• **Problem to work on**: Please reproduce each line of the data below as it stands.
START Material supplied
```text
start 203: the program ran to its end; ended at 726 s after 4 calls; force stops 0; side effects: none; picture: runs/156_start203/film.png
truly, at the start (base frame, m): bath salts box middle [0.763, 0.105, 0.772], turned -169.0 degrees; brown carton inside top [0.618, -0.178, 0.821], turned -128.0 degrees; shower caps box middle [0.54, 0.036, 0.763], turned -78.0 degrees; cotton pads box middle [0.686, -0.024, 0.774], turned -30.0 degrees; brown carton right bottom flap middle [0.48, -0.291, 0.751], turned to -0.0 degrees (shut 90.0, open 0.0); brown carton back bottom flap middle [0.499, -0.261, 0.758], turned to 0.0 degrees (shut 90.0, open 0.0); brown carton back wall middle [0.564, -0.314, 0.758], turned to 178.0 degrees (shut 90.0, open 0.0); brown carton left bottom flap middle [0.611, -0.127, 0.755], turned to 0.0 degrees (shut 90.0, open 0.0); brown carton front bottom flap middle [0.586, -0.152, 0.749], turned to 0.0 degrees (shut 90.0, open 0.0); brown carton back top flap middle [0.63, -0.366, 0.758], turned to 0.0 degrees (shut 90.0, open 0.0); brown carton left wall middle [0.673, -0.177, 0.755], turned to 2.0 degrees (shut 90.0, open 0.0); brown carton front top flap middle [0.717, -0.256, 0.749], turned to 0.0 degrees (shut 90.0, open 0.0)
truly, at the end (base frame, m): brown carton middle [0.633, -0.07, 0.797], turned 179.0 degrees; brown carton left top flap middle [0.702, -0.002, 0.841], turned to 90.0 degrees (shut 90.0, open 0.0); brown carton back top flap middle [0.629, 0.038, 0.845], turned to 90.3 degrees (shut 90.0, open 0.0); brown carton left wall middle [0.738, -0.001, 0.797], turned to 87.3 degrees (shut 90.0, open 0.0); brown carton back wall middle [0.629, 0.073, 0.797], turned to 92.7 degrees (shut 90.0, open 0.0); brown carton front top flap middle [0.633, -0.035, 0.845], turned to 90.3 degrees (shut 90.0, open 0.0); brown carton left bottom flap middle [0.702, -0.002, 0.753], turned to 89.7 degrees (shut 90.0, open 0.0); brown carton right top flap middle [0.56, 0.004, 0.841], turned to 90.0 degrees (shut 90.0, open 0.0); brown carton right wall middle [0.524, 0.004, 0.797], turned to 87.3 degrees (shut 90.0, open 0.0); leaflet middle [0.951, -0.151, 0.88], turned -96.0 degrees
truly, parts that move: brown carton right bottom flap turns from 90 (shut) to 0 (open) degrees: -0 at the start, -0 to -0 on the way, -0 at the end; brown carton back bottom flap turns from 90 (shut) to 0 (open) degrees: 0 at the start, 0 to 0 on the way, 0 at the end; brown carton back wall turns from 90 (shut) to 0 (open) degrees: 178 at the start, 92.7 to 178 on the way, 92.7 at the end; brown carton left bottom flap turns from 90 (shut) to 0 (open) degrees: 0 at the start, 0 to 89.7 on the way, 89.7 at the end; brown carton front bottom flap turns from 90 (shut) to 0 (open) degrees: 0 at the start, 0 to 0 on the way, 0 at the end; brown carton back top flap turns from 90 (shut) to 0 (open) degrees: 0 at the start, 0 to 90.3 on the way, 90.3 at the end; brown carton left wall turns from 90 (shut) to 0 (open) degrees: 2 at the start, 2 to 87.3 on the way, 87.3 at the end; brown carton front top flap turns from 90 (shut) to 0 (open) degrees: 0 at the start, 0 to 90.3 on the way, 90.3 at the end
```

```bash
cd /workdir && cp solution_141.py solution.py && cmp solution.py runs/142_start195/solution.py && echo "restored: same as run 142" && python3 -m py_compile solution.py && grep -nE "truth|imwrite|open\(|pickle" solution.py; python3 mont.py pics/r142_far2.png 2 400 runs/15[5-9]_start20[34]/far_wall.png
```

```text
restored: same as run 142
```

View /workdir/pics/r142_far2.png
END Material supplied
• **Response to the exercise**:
```text
start 203: the program ran to its end; ended at 726 s after 4 calls; force stops 0; side effects: none; picture: runs/156_start203/film.png
truly, at the start (base frame, m): bath salts box middle [0.763, 0.105, 0.772], turned -169.0 degrees; brown carton inside top [0.618, -0.178, 0.821], turned -128.0 degrees; shower caps box middle [0.54, 0.036, 0.763], turned -78.0 degrees; cotton pads box middle [0.686, -0.024, 0.774], turned -30.0 degrees; brown carton right bottom flap middle [0.48, -0.291, 0.751], turned to -0.0 degrees (shut 90.0, open 0.0); brown carton back bottom flap middle [0.499, -0.261, 0.758], turned to 0.0 degrees (shut 90.0, open 0.0); brown carton back wall middle [0.564, -0.314, 0.758], turned to 178.0 degrees (shut 90.0, open 0.0); brown carton left bottom flap middle [0.611, -0.127, 0.755], turned to 0.0 degrees (shut 90.0, open 0.0); brown carton front bottom flap middle [0.586, -0.152, 0.749], turned to 0.0 degrees (shut 90.0, open 0.0); brown carton back top flap middle [0.63, -0.366, 0.758], turned to 0.0 degrees (shut 90.0, open 0.0); brown carton left wall middle [0.673, -0.177, 0.755], turned to 2.0 degrees (shut 90.0, open 0.0); brown carton front top flap middle [0.717, -0.256, 0.749], turned to 0.0 degrees (shut 90.0, open 0.0)
truly, at the end (base frame, m): brown carton middle [0.633, -0.07, 0.797], turned 179.0 degrees; brown carton left top flap middle [0.702, -0.002, 0.841], turned to 90.0 degrees (shut 90.0, open 0.0); brown carton back top flap middle [0.629, 0.038, 0.845], turned to 90.3 degrees (shut 90.0, open 0.0); brown carton left wall middle [0.738, -0.001, 0.797], turned to 87.3 degrees (shut 90.0, open 0.0); brown carton back wall middle [0.629, 0.073, 0.797], turned to 92.7 degrees (shut 90.0, open 0.0); brown carton front top flap middle [0.633, -0.035, 0.845], turned to 90.3 degrees (shut 90.0, open 0.0); brown carton left bottom flap middle [0.702, -0.002, 0.753], turned to 89.7 degrees (shut 90.0, open 0.0); brown carton right top flap middle [0.56, 0.004, 0.841], turned to 90.0 degrees (shut 90.0, open 0.0); brown carton right wall middle [0.524, 0.004, 0.797], turned to 87.3 degrees (shut 90.0, open 0.0); leaflet middle [0.951, -0.151, 0.88], turned -96.0 degrees
truly, parts that move: brown carton right bottom flap turns from 90 (shut) to 0 (open) degrees: -0 at the start, -0 to -0 on the way, -0 at the end; brown carton back bottom flap turns from 90 (shut) to 0 (open) degrees: 0 at the start, 0 to 0 on the way, 0 at the end; brown carton back wall turns from 90 (shut) to 0 (open) degrees: 178 at the start, 92.7 to 178 on the way, 92.7 at the end; brown carton left bottom flap turns from 90 (shut) to 0 (open) degrees: 0 at the start, 0 to 89.7 on the way, 89.7 at the end; brown carton front bottom flap turns from 90 (shut) to 0 (open) degrees: 0 at the start, 0 to 0 on the way, 0 at the end; brown carton back top flap turns from 90 (shut) to 0 (open) degrees: 0 at the start, 0 to 90.3 on the way, 90.3 at the end; brown carton left wall turns from 90 (shut) to 0 (open) degrees: 2 at the start, 2 to 87.3 on the way, 87.3 at the end; brown carton front top flap turns from 90 (shut) to 0 (open) degrees: 0 at the start, 0 to 90.3 on the way, 90.3 at the end
```

```bash
cd /workdir && cp solution_141.py solution.py && cmp solution.py runs/142_start195/solution.py && echo "restored: same as run 142" && python3 -m py_compile solution.py && grep -nE "truth|imwrite|open\(|pickle" solution.py; python3 mont.py pics/r142_far2.png 2 400 runs/15[5-9]_start20[34]/far_wall.png
```

```text
restored: same as run 142
```

View /workdir/pics/r142_far2.png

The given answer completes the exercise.